プロ野球 OB投手資料ブログ

昔の投手の情報を書きたいと思ってます

似鳥功

2014-11-11 21:13:13 | 日記
1975年

名は体を現わす・・・・。阪神に入団四年目の似鳥投手がいる。「ニタドリ」と読む。もっぱらバッティング投手をつとめ、縁の下的な存在。おとなしい性格で、試合前の打撃練習では黙々と投げながら田淵ら主力選手の調子が上がるのを願っている。こんな性格だから、チームメートのだれからも好かれる。プロ球界には珍しいタイプで、そんなところが伸び悩みの原因になっているのかも知れない。
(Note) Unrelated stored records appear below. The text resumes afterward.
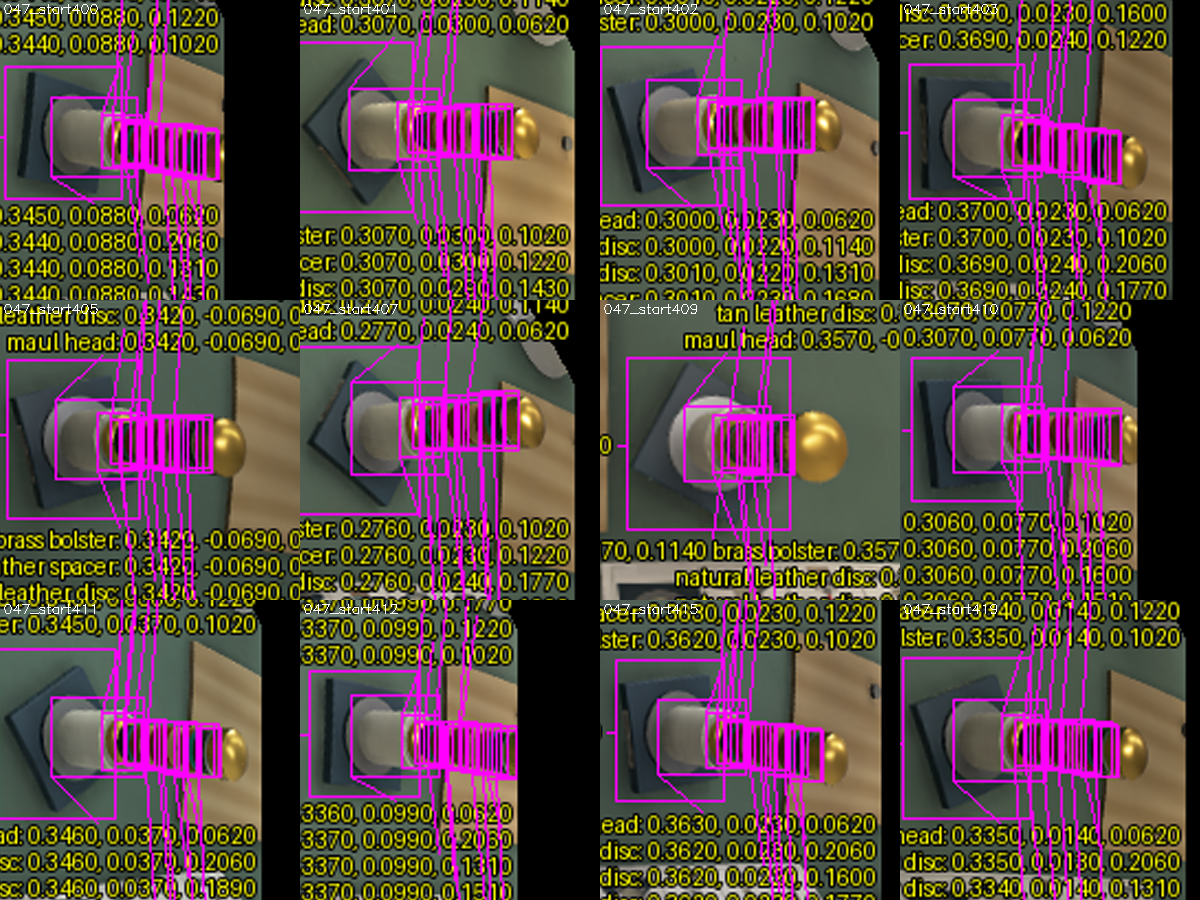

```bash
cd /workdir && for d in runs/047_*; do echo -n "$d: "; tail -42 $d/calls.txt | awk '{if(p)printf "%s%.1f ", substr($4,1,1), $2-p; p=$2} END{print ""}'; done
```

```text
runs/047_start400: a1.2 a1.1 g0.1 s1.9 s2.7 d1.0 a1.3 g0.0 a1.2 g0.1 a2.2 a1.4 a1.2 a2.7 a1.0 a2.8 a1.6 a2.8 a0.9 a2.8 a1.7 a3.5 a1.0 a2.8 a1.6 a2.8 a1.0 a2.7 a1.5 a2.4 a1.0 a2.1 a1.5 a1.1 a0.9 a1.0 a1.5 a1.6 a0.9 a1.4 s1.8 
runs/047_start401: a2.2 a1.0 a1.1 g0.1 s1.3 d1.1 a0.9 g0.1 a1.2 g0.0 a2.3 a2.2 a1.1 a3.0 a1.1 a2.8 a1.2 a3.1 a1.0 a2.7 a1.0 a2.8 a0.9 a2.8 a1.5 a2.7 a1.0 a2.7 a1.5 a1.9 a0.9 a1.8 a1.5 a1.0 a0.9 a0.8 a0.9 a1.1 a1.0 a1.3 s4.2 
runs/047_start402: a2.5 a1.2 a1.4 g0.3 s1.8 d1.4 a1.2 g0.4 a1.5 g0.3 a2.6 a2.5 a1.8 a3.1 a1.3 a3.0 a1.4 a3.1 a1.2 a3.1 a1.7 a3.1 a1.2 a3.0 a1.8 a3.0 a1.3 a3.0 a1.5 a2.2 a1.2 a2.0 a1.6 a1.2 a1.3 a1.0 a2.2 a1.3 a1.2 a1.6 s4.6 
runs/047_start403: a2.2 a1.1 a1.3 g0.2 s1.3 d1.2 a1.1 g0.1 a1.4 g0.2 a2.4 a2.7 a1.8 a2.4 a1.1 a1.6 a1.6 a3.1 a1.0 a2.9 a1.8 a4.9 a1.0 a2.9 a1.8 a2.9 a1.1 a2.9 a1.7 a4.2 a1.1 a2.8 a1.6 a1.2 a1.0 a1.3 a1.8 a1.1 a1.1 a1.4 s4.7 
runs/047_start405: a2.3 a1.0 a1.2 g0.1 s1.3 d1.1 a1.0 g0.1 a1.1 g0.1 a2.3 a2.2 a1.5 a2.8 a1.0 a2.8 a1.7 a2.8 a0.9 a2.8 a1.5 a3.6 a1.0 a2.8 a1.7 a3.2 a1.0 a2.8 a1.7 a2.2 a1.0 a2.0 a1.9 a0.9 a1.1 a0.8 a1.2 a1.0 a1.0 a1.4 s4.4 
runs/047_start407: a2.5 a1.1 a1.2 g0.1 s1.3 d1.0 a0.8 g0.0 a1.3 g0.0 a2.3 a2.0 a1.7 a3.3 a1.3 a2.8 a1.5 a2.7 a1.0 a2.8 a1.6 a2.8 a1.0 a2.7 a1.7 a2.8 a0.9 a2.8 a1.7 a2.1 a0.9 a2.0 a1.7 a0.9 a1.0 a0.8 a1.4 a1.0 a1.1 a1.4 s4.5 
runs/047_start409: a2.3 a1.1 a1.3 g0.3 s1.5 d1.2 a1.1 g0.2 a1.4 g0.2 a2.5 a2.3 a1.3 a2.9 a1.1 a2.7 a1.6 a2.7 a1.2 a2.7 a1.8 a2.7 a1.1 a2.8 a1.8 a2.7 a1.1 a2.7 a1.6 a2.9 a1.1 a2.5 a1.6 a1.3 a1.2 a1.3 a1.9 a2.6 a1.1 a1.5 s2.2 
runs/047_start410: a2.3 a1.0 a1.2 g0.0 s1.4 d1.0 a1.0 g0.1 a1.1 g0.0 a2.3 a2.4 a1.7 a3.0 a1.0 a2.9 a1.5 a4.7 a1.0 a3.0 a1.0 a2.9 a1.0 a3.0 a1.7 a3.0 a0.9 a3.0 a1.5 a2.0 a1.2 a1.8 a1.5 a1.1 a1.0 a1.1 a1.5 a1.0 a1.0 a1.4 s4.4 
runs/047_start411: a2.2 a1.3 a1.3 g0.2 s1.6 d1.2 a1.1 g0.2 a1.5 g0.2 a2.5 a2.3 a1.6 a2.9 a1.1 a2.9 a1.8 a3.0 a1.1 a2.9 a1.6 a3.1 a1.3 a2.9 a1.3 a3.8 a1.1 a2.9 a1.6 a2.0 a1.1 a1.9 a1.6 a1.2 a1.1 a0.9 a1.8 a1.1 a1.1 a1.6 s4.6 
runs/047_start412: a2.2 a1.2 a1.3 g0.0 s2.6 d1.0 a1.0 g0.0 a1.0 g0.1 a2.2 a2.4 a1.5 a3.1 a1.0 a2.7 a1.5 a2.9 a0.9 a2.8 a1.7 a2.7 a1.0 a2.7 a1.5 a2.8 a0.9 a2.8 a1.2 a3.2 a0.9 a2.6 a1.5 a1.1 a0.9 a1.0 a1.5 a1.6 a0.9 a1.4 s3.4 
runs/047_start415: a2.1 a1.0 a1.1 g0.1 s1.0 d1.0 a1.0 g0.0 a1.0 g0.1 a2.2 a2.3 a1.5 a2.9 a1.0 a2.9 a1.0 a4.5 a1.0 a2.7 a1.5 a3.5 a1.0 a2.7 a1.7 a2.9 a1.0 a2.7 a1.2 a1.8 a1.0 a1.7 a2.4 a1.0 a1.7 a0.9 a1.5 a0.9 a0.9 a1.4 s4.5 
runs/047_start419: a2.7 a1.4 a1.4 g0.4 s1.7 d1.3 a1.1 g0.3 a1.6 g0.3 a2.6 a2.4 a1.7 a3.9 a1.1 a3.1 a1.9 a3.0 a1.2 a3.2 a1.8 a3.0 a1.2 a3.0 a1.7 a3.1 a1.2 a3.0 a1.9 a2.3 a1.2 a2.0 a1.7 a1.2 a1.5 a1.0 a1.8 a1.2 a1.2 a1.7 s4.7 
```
担当記者の受けももちろんいい。いいや、人気抜群といった方がいいだろう。こんなことがあった。さきごろ行われた阪神ー南海のオープン戦(岡山県・玉野)試合は0-4で阪神が負けたわけだが、最後に登板したのがこの似鳥。オープン戦とはいえ、本番のゲームに投げることは滅多にない。そのせいかどうか、なかなかストライクが入らなかった。そしてその一球がついに大暴投。田淵が大きな体ごと捕球しにいったが、つかまえ切れなかったというヤツ。ネット裏の記者連中、顔を見合わせてワイワイガヤガヤ。「ワイルドピッチに記録するのは可哀そうだよ。いまのはパスボールにしようじゃないか」「そうだ、そうだ。田淵に捕逸がついてもどうってことないけど、久々に投げる似鳥に暴投をつけては気の毒だ」ネット裏の同情を一身に集めた似鳥。その人柄がにじみ出ているようなエピソードである。前置きが長くなったが、この似鳥に天下一品の特技がある。名前のごとく、物真似にかけたらそこらの芸人顔負けだ。それもレパートリーや野球人に限るというから面白い。江夏、堀内、平松、高橋一、田淵、藤田、柴田ら・・・。各チームのエース、主砲クラスのピッチングフォーム・バッティング。どれもこれもソックリさんー。特筆ものは帽子に手をやり、ていねいにロージンバッグに手を伸ばす仕草、腹を突き出し、ゆっくりと左腕を振り上げる・・。昨年、金田前監督とモメたときの江夏も、これを見ては腹を抱えて笑ったというシロものだ。「似鳥があのフォームで投げるとどうなるのだろ。ひょっとすれば江夏と張り合えるのでは・・」好漢似鳥の来季に期待したい。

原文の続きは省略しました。